BibleContextAbout
Person

Zelophehad

Male

First-born, of the tribe of Manasseh, and of the family of Gilead; died in the wilderness. Having left no sons, his daughters, concerned lest their father’s name should be “done away from among his family,” made an appeal to Moses, who, by divine direction, appointed it as “a statute of judgment” in Israel that daughters should inherit their father’s portion when no sons were left (Num. 27:1-11). But that the possession of Zelophehad might not pass away in the year of jubilee from the tribe to which he belonged, it was ordained by Moses that his daughters should not marry any one out of their father’s tribe; and this afterwards became a general law (Num. 36).

Relationships

Key verses

Numbers 27:1
Then drew near the daughters of Zelophehad, the son of Hepher, the son of Gilead, the son of Machir, the son of Manasseh, of the families of Manasseh the son of Joseph.
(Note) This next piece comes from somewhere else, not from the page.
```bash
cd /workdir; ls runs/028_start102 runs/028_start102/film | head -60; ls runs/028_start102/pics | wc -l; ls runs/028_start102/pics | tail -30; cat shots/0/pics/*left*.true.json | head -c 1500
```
These are the names of his daughters: Mahlah, Noah, and Hoglah, and Milcah, and Tirzah.
Numbers 26:33
Zelophehad the son of Hepher had no sons, but daughters: and the names of the daughters of Zelophehad were Mahlah, and Noah, Hoglah, Milcah, and Tirzah.
Numbers 27:7
“The daughters of Zelophehad speak right. You shall surely give them a possession of an inheritance among their father’s brothers. You shall cause the inheritance of their father to pass to them.
Numbers 36:2
They said, “Yahweh commanded my lord to give the land for inheritance by lot to the children of Israel. My lord was commanded by Yahweh to give the inheritance of Zelophehad our brother to his daughters.
Numbers 36:6
This is the thing which Yahweh does command concerning the daughters of Zelophehad, saying, ‘Let them be married to whom they think best; only they shall marry into the family of the tribe of their father.
1 Chronicles 7:15
and Machir took a wife of Huppim and Shuppim, whose sister’s name was Maacah; and the name of the second was Zelophehad: and Zelophehad had daughters.